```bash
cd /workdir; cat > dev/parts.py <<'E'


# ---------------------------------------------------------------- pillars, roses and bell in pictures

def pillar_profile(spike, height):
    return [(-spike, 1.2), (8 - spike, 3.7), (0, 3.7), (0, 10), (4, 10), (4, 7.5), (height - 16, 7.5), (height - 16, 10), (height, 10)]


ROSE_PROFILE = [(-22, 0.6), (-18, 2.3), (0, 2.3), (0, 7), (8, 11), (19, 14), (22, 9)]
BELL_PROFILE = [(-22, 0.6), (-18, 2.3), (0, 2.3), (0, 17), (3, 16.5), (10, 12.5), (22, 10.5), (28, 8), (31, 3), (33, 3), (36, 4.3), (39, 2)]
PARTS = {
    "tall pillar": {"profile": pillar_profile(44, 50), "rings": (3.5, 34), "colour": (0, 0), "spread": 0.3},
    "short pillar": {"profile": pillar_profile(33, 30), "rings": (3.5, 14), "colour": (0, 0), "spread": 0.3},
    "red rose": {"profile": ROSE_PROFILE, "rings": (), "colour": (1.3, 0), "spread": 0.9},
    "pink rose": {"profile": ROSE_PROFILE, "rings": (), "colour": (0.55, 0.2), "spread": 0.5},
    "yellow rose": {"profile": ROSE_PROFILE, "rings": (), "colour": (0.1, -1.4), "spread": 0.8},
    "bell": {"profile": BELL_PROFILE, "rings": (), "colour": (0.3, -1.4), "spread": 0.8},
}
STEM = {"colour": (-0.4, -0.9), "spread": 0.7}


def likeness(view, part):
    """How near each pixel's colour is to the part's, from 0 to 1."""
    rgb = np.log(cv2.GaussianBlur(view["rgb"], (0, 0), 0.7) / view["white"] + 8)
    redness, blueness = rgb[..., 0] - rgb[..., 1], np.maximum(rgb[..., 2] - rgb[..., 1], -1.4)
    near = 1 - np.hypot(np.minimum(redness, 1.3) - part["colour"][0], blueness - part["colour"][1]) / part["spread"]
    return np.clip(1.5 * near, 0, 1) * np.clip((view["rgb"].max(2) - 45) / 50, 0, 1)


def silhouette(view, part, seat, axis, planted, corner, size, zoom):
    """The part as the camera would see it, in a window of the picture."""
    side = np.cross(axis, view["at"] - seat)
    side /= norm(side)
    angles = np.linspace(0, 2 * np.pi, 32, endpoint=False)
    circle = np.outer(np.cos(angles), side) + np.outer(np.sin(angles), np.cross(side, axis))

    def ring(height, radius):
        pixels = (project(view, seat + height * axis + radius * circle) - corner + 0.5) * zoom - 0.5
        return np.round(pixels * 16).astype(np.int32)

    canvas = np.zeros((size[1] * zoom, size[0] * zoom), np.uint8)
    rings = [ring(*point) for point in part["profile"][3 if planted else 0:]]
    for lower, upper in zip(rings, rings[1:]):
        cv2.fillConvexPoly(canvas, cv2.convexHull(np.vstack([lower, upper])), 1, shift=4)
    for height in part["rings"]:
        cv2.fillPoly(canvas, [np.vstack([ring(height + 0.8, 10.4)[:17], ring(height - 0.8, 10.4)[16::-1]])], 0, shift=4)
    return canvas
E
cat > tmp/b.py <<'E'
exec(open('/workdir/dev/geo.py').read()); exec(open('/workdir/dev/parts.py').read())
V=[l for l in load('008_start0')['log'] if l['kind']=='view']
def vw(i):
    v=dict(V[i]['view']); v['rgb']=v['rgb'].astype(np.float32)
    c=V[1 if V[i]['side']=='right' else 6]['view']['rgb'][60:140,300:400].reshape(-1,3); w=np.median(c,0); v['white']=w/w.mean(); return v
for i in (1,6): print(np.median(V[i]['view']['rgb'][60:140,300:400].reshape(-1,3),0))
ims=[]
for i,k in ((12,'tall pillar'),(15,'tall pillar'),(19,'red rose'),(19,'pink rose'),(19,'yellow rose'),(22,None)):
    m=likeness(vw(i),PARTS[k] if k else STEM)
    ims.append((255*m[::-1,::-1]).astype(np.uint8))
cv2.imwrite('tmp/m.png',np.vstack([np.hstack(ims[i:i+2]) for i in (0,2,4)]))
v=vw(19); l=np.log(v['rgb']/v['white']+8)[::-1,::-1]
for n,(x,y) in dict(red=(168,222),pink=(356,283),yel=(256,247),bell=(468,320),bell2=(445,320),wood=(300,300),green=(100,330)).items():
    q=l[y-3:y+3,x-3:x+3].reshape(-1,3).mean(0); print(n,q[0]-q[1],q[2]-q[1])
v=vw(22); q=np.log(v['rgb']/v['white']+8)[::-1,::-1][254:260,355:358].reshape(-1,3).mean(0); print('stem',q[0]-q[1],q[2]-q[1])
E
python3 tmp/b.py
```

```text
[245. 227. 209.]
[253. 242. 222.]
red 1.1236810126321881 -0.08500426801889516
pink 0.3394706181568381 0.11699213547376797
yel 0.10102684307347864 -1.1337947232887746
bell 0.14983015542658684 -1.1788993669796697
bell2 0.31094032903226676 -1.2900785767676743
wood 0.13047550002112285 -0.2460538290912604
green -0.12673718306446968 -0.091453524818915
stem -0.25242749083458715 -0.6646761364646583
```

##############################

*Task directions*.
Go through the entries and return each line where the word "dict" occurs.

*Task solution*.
    v=dict(V[i]['view']); v['rgb']=v['rgb'].astype(np.float32)
for n,(x,y) in dict(red=(168,222),pink=(356,283),yel=(256,247),bell=(468,320),bell2=(445,320),wood=(300,300),green=(100,330)).items():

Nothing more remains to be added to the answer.